Swap execution facilities (SEFs) have been given the go-ahead after the US Commodity Futures Trading Commission (CFTC) passed final rules on OTC derivatives trading, including dropping the number of bids buyers must request to three.
The US derivatives regulator yesterday voted 4-1 on the core rules governing SEFs, forcing buyers to request at least two bids when trading swaps for the first 12 months - the number will then rise to three.
The new rule has been labelled a compromise for the CFTC, which initially proposed a minimum of five quotes. The initial proposal had been met with disapproval by market participants on grounds of information leakage.
Alex McDonald, CEO of Wholesale Markets Brokers' Association (WMBA) said the rules on the number of quotes requested were based on methodologies relevant to specific instruments such as credit default swaps and interest rate swaps.
"But there are many other instruments for which getting a quote can be difficult and flexibility is required," he said.

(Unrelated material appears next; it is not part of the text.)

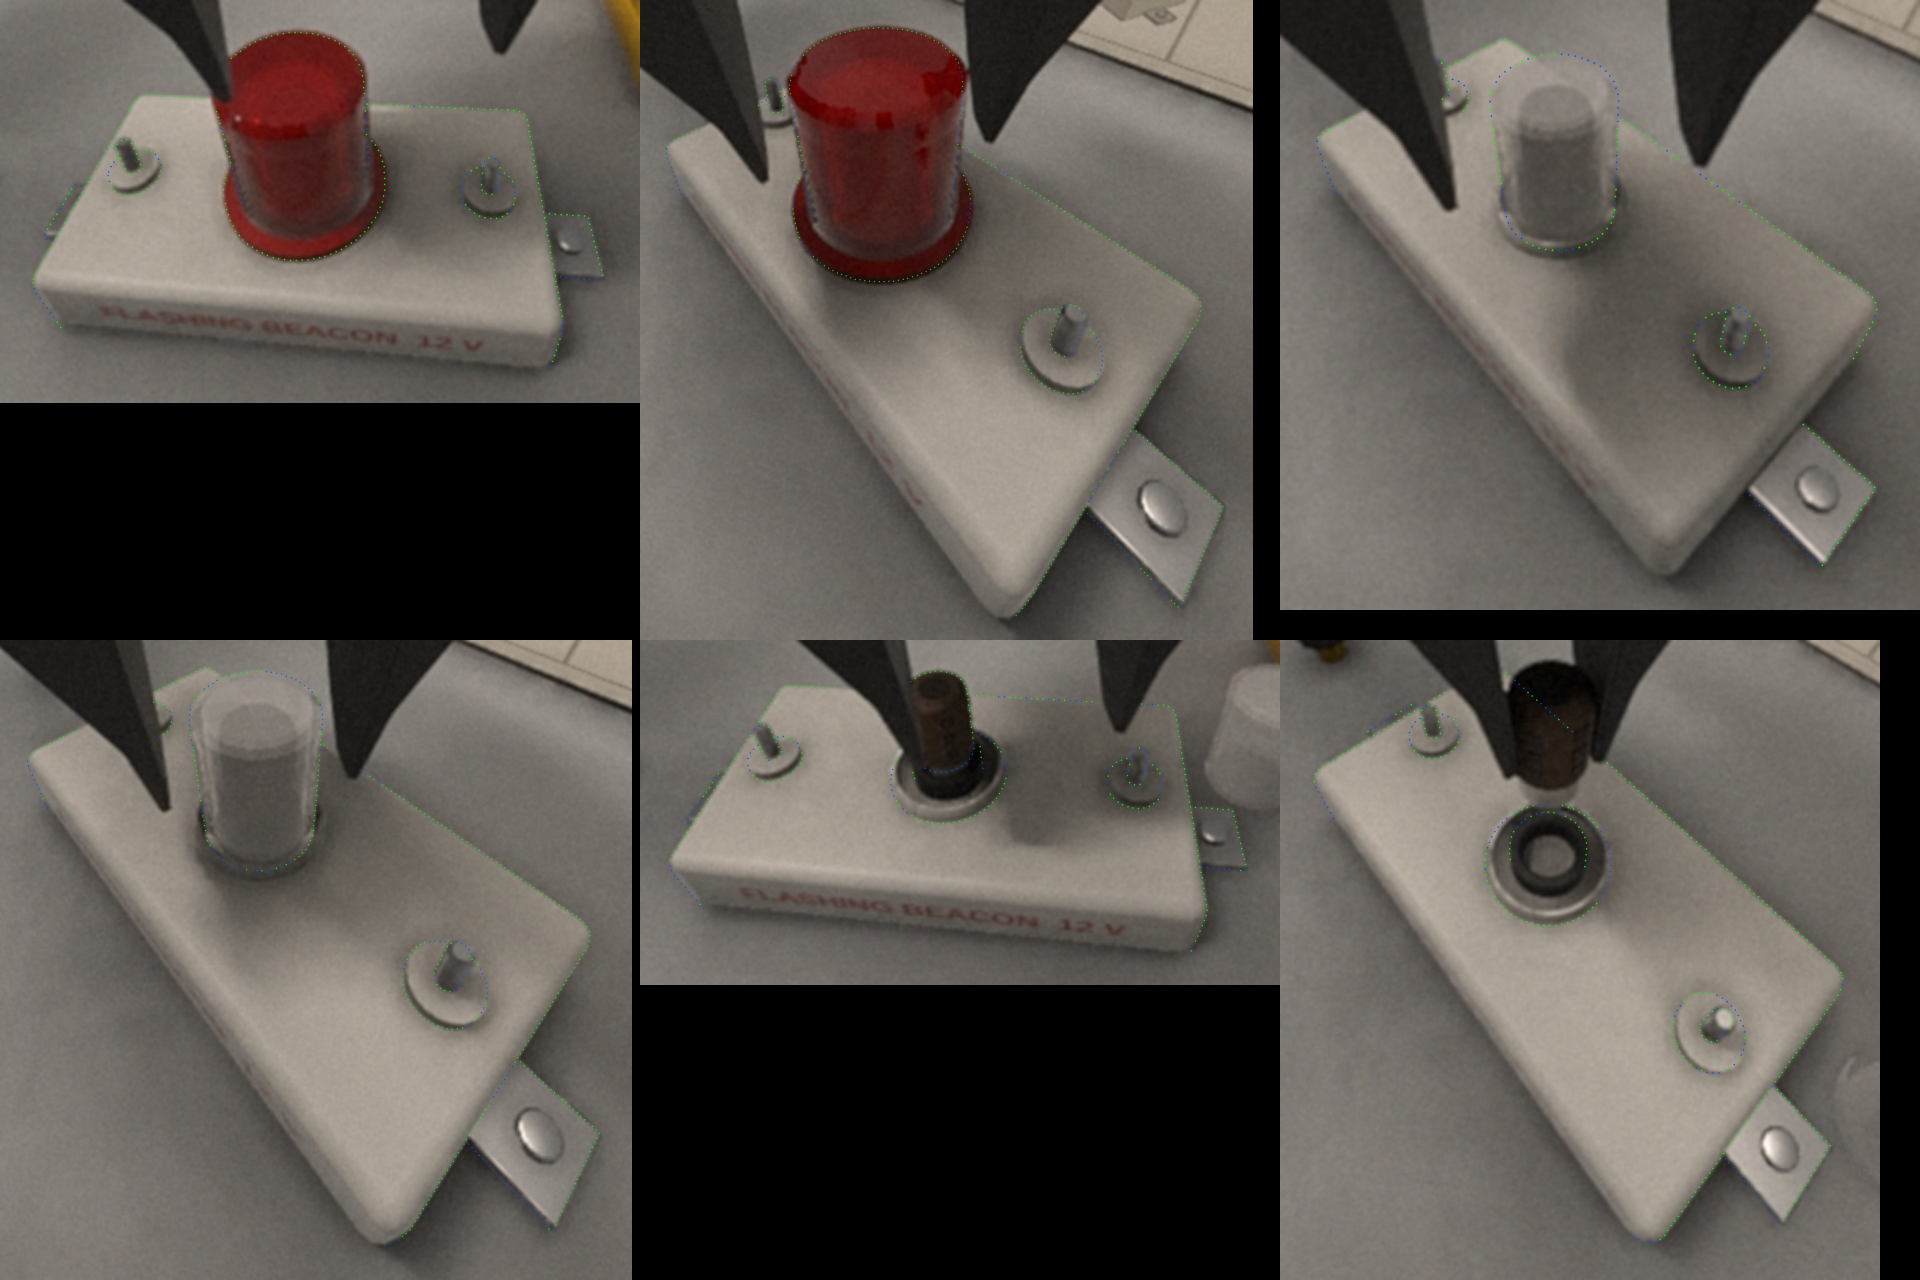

Timothy Cameron, managing director and head of SIFMA's asset managing group, said the minimum-bid requirement would "tie the hands" of investors.
"Requiring portfolio managers to broadcast their trading position more widely than they would otherwise choose could negatively impact the prevailing price of their trades, making it more expensive and difficult to hedge their clients risk," he said.
The Commission described its rules as "technology neutral," and has allowed future SEF operators to blend traditional voice broking activity with electronic trading on the platforms.
A two-period phase-in has been set up for minimum block sizes - a threshold for when trades are large enough to be reported with a delay. For the first year, the minimum block size will be calculated using a 50% notional amount calculation. It will then go up to 67% after one year.
The WMBA's McDonald said these rules left the door open to a further futurisation of swaps that has developed since October.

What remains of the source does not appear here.